- Directed by: Juan Carlos Cremata
- Release date: 1990;
- Country: Cuba
- Language: Spanish

= Oscuros Rinocerontes Enjaulados =

Oscuros Rinocerontes Enjaulados is a 1990 Cuban short film.

==Description==
Using a broad range of experimental techniques, the film takes on some of the giants of absurdist and surreal filmmaking. Made by a graduate of the first generation of students from the film school at San Antonio de los Baños, Cuba, this black and white parody of bureaucracy in Cuba features a cleaning woman who discovers that her boss is making obscene phone calls.
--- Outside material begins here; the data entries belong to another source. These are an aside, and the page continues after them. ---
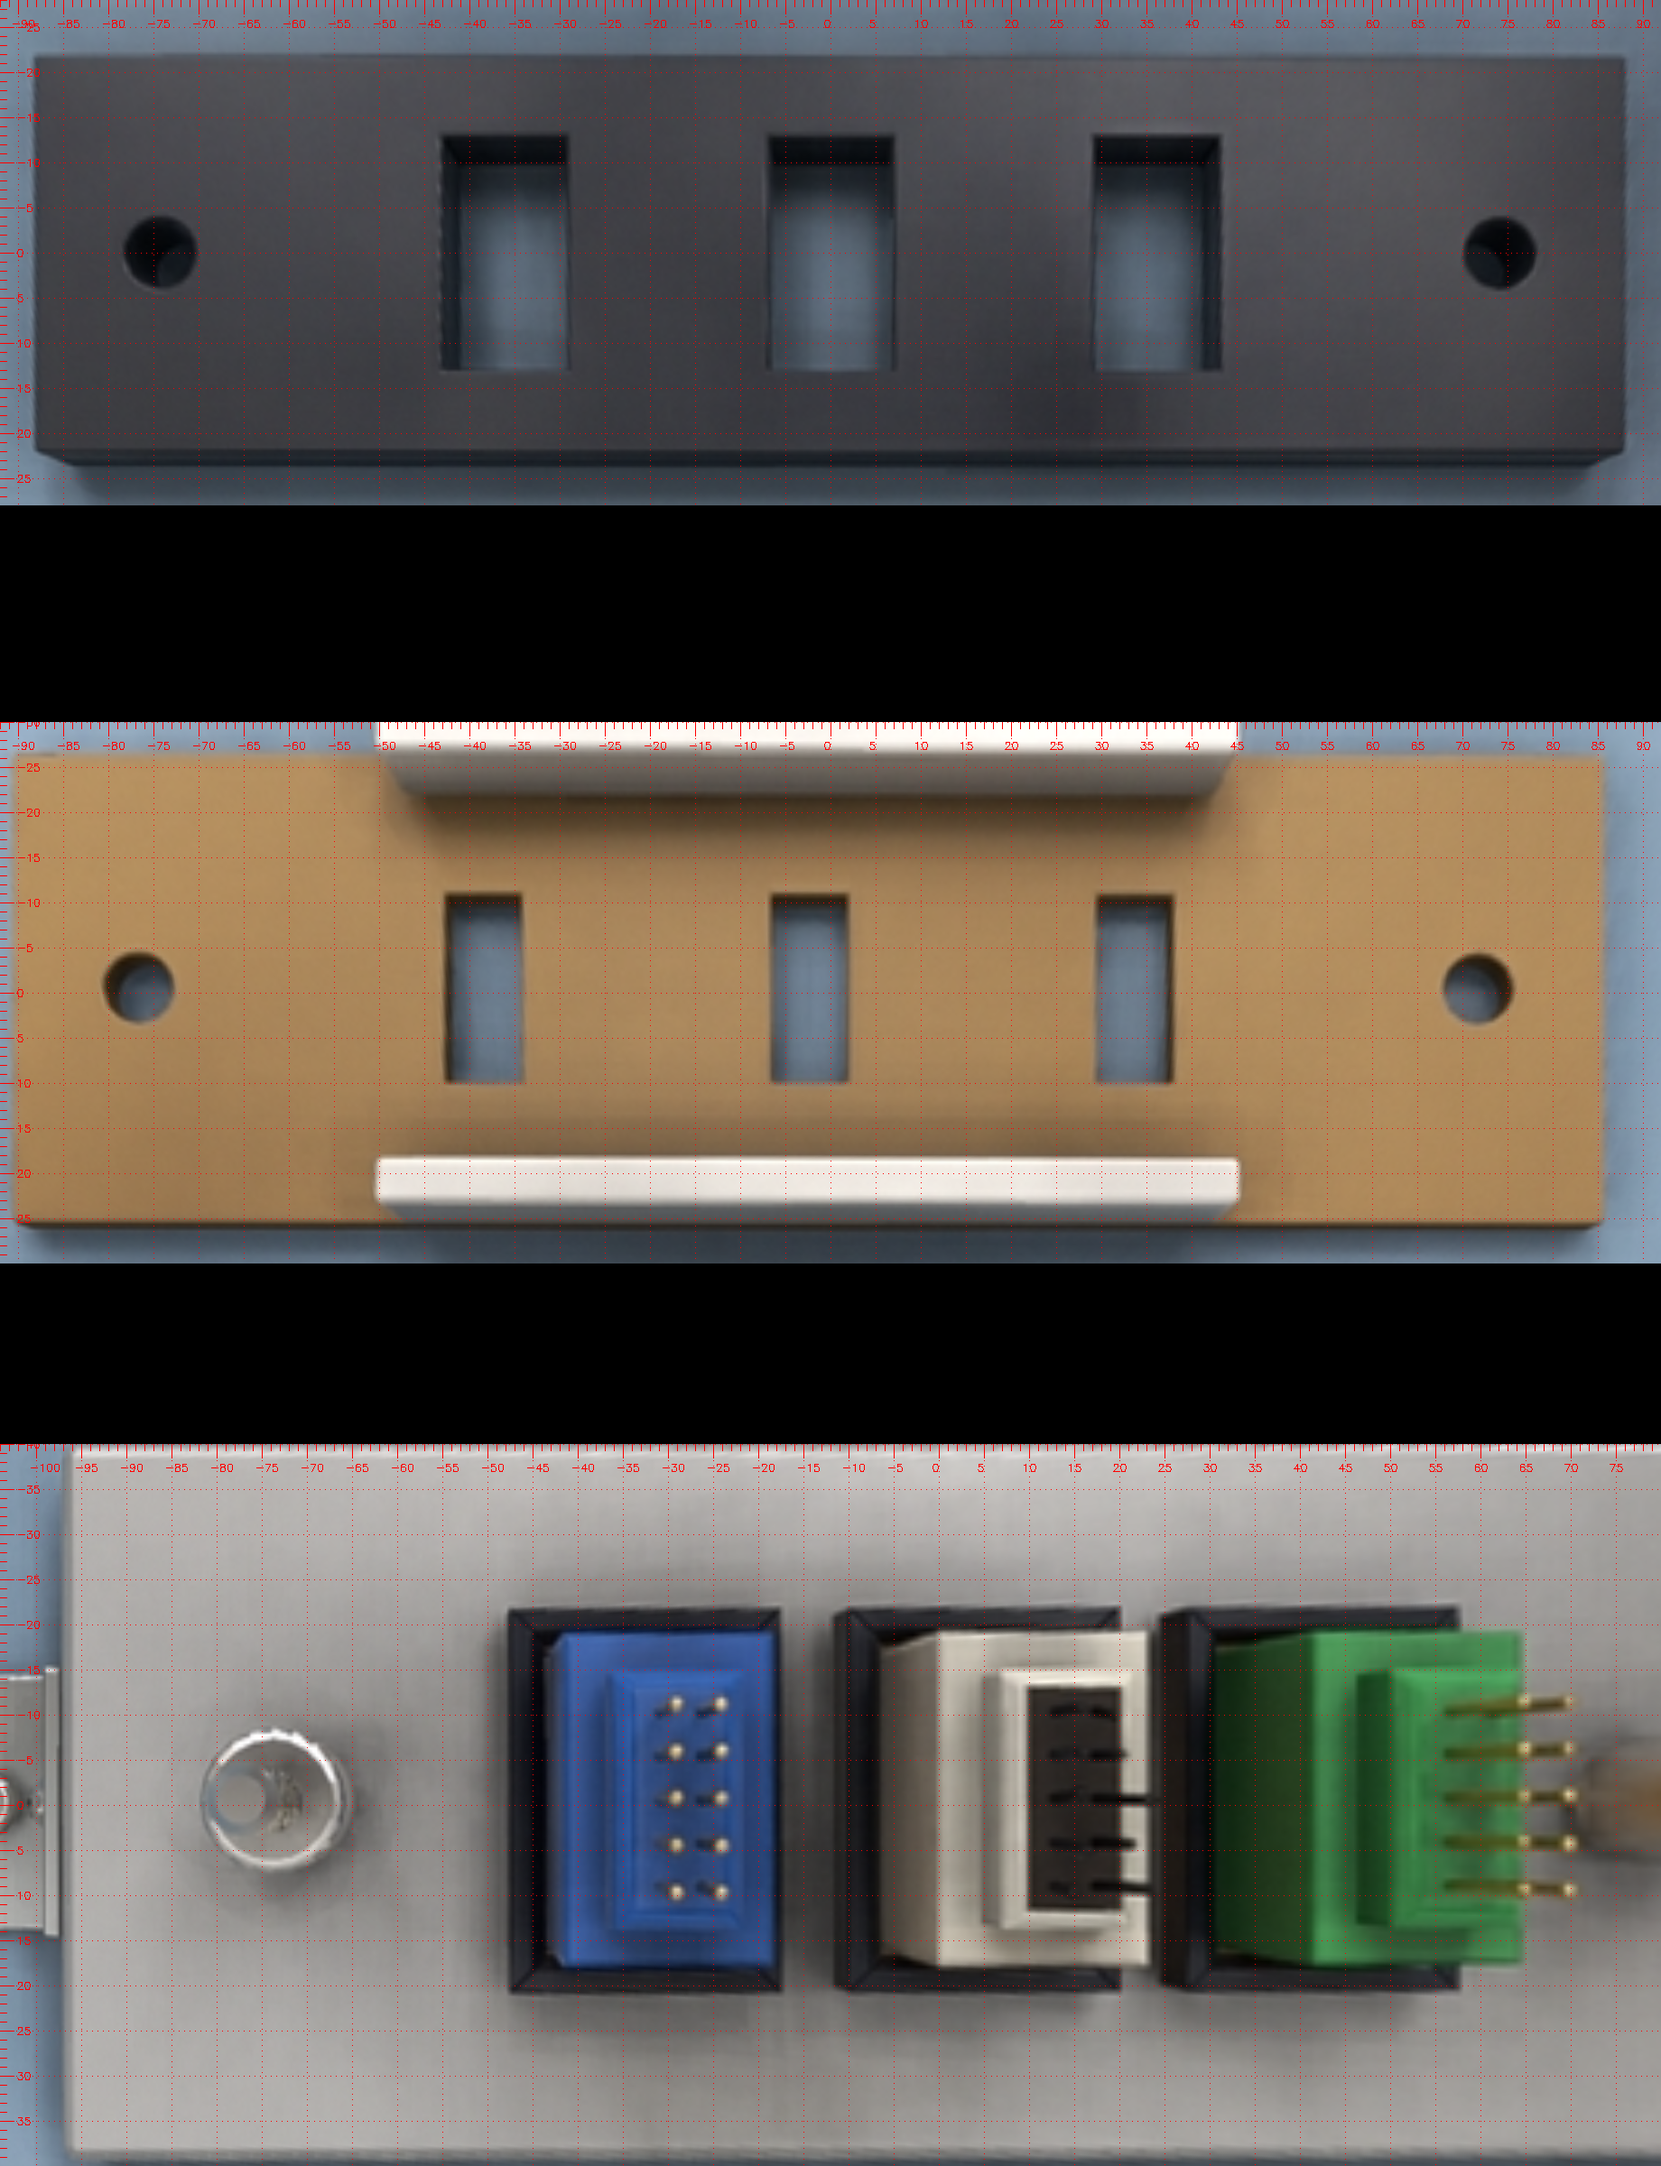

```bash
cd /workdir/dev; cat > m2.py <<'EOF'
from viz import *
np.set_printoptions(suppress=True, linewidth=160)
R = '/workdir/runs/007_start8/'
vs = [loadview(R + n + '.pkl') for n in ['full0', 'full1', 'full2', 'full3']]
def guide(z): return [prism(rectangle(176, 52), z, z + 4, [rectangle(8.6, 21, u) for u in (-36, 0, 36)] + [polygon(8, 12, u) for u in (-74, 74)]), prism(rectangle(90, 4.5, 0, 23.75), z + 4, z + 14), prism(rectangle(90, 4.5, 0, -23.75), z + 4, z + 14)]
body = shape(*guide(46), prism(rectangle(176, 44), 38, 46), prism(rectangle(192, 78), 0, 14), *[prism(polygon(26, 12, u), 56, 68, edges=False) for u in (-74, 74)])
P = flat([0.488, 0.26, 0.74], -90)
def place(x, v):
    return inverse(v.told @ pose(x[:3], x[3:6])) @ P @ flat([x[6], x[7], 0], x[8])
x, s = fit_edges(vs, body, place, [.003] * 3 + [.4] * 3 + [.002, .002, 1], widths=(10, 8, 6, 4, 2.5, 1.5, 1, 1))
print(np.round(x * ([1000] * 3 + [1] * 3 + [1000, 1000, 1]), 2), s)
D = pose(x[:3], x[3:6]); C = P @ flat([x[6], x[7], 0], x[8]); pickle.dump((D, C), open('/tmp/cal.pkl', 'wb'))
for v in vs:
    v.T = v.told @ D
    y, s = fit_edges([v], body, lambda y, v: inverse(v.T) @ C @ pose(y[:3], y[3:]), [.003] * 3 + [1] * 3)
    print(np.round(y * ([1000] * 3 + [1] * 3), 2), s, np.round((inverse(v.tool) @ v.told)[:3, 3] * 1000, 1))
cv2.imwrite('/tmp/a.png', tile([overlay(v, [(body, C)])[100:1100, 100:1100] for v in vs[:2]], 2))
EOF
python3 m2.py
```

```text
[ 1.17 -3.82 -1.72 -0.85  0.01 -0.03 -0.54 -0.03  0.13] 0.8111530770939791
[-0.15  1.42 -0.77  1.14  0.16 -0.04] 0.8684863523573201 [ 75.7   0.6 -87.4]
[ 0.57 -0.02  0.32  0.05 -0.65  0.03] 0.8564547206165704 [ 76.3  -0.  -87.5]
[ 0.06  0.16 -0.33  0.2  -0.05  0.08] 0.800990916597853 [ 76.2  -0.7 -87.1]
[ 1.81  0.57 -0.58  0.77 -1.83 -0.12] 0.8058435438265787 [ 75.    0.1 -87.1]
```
The film was directed by Juan Carlos Cremata, then a Cuban student at the EICTV (International Film School of San Antonio de los Baños). The short film made the festival rounds winning several awards and is now considered a Latin American Classic.

== Cast ==

- Paula Alí
- Elier Gonzalez
- Sandra Ibarra
- Rita Marie Diaz
- Charles Nettey

==Awards==
- Gran Premio "El Chicuelo". IV Festival de Cine Joven, La Habana, Cuba
- Premio "Saúl Yelín" de la Federación Nacional de Cine Clubes de Cuba. 1990.
- Premio "Yara". Centro Cinematográfico. La Habana, 1990.
- Grand Prize EISENSTEIN at the Wilhelmshaven International Film Festival, Germany, 1992.
- Archived at Museum of Modern Art (MOMA), 1996.